Le Ministère ne veut pas, mais il veut tout de même faire croire le contraire aux parents d’élèves. Il renvoie donc le problème aux établissements, à charge pour les chefs d’établissements de gérer la pénurie.
Le décret De Robien prévoit de faire remplacer notre prof malade par les moyens de l’établissement... Le proviseur examine les emplois du temps des autres profs de maths du lycée, mais malheureusement aucun n’est compatible avec l’emploi du temps du malade. À moins de fractionner... bon, pour la Seconde, 2h avec M. X et 3h pour la TS avec Mme Y., après, ça coince... donc il va falloir compléter avec des profs des mêmes classes mais d’autres disciplines... le prof de lettres de la 1ère ES peut faire 2h, et 3h seront assurées par le prof d’histoire et puis pour la Terminale S, on prendra le prof de physique (2h), celui de philo (2h) et celle d’anglais (2h)...oui, ça fait 8h... oui mais le prof de physique a besoin d’une salle de TP et à ces heures là, tout est pris, et celle d’anglais, il lui faut une salle de langue. Bon, le prof de physique fera cours au tableau, et en anglais, les élèves n’auront qu’à lire le “Times”. Ah non ! Mme Z en anglais a déjà 3h sup et elle a ses enfants à aller chercher à l’école à 16h. Jamais elle ne va accepter.

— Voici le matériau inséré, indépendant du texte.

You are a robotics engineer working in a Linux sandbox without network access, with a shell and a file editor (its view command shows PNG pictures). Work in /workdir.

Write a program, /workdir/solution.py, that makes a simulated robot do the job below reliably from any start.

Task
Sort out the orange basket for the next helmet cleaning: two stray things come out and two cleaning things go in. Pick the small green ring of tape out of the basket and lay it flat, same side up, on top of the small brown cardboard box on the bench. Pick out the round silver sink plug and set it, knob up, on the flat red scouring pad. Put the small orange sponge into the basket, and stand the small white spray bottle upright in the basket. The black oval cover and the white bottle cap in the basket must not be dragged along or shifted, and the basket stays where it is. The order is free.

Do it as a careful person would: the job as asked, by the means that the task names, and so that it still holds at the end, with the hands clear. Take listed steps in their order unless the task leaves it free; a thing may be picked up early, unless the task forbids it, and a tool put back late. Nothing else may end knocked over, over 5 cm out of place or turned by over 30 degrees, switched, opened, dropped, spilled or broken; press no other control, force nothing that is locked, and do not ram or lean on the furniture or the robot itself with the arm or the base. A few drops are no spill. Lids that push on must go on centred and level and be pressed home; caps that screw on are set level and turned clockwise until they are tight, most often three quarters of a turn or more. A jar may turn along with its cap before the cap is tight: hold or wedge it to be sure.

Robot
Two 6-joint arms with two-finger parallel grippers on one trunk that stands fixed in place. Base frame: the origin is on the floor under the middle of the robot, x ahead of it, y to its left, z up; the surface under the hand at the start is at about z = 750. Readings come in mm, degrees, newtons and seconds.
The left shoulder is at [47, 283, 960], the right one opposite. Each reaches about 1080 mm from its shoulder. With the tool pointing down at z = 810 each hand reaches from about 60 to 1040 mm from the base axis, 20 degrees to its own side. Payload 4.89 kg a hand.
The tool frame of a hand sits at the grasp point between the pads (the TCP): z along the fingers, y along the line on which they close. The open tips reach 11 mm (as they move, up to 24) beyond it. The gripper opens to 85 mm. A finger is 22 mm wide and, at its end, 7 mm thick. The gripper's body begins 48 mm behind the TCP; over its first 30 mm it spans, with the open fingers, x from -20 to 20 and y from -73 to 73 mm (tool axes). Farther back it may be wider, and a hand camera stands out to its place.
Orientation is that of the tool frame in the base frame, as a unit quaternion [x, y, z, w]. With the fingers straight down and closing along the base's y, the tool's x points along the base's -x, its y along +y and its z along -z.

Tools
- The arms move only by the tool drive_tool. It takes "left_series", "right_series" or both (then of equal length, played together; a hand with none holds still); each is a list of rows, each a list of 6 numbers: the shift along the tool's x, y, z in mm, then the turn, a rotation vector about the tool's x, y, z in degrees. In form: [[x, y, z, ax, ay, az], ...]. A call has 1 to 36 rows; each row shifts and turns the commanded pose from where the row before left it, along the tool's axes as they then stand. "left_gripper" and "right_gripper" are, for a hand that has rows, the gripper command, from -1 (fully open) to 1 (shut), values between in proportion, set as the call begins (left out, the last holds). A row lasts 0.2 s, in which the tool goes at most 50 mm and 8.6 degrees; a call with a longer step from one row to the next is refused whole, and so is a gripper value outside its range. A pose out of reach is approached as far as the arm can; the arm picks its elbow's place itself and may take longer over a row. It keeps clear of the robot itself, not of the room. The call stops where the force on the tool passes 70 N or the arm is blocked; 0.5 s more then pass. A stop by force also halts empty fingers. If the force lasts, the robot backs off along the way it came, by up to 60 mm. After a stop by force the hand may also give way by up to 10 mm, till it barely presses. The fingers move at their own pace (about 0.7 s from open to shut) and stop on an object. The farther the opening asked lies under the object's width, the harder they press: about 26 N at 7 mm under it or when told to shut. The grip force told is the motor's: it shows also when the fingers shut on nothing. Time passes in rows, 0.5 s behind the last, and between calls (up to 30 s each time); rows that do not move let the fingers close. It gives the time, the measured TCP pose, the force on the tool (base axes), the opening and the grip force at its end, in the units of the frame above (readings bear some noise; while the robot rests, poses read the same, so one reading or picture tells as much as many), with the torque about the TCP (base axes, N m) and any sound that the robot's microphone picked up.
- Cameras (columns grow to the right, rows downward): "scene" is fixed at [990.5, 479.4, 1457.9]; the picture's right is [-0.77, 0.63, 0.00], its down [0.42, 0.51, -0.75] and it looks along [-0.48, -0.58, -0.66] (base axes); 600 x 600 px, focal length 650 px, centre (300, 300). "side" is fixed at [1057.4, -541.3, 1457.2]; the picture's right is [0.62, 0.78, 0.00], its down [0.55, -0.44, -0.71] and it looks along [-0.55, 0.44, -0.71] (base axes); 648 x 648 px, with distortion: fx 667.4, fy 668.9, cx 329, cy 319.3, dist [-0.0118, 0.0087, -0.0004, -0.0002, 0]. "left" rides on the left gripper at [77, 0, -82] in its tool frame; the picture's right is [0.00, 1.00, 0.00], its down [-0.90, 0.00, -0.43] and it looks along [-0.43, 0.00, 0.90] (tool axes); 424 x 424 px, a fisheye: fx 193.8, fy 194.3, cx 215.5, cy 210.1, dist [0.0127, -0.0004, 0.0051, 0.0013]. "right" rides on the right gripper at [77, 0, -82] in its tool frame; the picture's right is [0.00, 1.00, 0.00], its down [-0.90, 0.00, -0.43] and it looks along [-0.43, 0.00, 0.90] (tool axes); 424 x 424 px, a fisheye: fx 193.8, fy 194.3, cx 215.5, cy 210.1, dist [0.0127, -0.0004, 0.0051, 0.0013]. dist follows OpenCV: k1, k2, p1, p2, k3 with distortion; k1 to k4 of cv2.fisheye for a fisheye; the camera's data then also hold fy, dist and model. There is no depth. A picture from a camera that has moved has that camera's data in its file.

Bref, on souhaite bien du plaisir au proviseur.
De fait, la demi douzaine de collègues (au moins) qui viendront assurer le remplacement de leur collègue absent feront de la garderie, et les élèves auront une perte sèche d’heures de maths... merci pour la Terminale S qui prépare le Bac.
Et puis, même si le système est peu efficace, il va coûter un peu d’argent : pour convaincre ces profs toujours récalcitrants, on leur propose des HS +25% (en fait +8,7%). Où trouver l’argent ? C’est tout simple : on supprime 100 équivalents temps pleins à La Réunion (6.000 nationalement) qui servent à rétribuer les contractuels. Conclusion, entre 100 et 200 personnels précaires de plus mis au chômage.
Il n’y a qu’une seule réponse possible : abroger ce décret imbécile et injuste. Il n’est pas sérieux de faire assumer par les établissements les insuffisances du Ministère, il n’est pas sérieux de “saucissonner” l’emploi du temps d’un prof absent entre une demi douzaine de collègues, il n’est pas sérieux de faire faire de la garderie aux profs pour donner l’illusion que tout fonctionne, il n’est pas sérieux de licencier des contractuels pour arrondir les fins de mois des titulaires.
Bref, ni de près, ni de loin, les enseignants convaincus de la valeur de leur métier ne mettront le doigt dans ce dispositif, ni ne participeront aux discussions qui doivent se tenir dans les établissements pour la rédaction de “protocoles de remplacements”.